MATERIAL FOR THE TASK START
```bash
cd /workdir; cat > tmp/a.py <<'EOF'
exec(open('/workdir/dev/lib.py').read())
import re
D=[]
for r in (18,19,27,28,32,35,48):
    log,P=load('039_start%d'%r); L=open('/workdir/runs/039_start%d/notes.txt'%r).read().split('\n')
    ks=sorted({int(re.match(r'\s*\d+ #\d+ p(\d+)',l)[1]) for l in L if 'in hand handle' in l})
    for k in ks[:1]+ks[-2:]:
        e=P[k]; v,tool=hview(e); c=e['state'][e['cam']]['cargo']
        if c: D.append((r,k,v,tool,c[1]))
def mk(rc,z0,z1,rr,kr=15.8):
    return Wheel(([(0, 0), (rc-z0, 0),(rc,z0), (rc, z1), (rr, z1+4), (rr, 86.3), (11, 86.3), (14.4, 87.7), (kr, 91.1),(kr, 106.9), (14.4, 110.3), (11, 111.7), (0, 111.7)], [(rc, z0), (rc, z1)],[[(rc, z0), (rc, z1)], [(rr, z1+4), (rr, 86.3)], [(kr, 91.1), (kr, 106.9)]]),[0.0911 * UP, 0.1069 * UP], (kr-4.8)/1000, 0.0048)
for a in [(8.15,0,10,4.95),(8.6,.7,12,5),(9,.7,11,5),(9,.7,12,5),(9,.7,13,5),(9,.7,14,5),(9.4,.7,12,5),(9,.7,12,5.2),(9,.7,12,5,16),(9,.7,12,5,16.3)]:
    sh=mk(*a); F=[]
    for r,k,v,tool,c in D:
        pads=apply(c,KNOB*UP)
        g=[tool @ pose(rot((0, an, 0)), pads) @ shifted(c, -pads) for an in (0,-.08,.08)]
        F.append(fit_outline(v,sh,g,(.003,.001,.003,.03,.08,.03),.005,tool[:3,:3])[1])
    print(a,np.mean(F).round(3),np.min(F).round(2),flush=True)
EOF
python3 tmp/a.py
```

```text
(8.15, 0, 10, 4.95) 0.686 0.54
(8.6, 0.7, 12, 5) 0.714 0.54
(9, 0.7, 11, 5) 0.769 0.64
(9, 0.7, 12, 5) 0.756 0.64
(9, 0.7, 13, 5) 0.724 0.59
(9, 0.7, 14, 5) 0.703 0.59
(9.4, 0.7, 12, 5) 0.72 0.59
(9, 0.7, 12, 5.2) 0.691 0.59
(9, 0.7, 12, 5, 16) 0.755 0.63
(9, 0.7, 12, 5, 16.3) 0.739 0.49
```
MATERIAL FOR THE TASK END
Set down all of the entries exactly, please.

```bash
cd /workdir; cat > tmp/a.py <<'EOF'
exec(open('/workdir/dev/lib.py').read())
import re
D=[]
for r in (18,19,27,28,32,35,48):
    log,P=load('039_start%d'%r); L=open('/workdir/runs/039_start%d/notes.txt'%r).read().split('\n')
    ks=sorted({int(re.match(r'\s*\d+ #\d+ p(\d+)',l)[1]) for l in L if 'in hand handle' in l})
    for k in ks[:1]+ks[-2:]:
        e=P[k]; v,tool=hview(e); c=e['state'][e['cam']]['cargo']
        if c: D.append((r,k,v,tool,c[1]))
def mk(rc,z0,z1,rr,kr=15.8):
    return Wheel(([(0, 0), (rc-z0, 0),(rc,z0), (rc, z1), (rr, z1+4), (rr, 86.3), (11, 86.3), (14.4, 87.7), (kr, 91.1),(kr, 106.9), (14.4, 110.3), (11, 111.7), (0, 111.7)], [(rc, z0), (rc, z1)],[[(rc, z0), (rc, z1)], [(rr, z1+4), (rr, 86.3)], [(kr, 91.1), (kr, 106.9)]]),[0.0911 * UP, 0.1069 * UP], (kr-4.8)/1000, 0.0048)
for a in [(8.15,0,10,4.95),(8.6,.7,12,5),(9,.7,11,5),(9,.7,12,5),(9,.7,13,5),(9,.7,14,5),(9.4,.7,12,5),(9,.7,12,5.2),(9,.7,12,5,16),(9,.7,12,5,16.3)]:
    sh=mk(*a); F=[]
    for r,k,v,tool,c in D:
        pads=apply(c,KNOB*UP)
        g=[tool @ pose(rot((0, an, 0)), pads) @ shifted(c, -pads) for an in (0,-.08,.08)]
        F.append(fit_outline(v,sh,g,(.003,.001,.003,.03,.08,.03),.005,tool[:3,:3])[1])
    print(a,np.mean(F).round(3),np.min(F).round(2),flush=True)
EOF
python3 tmp/a.py
```

```text
(8.15, 0, 10, 4.95) 0.686 0.54
(8.6, 0.7, 12, 5) 0.714 0.54
(9, 0.7, 11, 5) 0.769 0.64
(9, 0.7, 12, 5) 0.756 0.64
(9, 0.7, 13, 5) 0.724 0.59
(9, 0.7, 14, 5) 0.703 0.59
(9.4, 0.7, 12, 5) 0.72 0.59
(9, 0.7, 12, 5.2) 0.691 0.59
(9, 0.7, 12, 5, 16) 0.755 0.63
(9, 0.7, 12, 5, 16.3) 0.739 0.49
```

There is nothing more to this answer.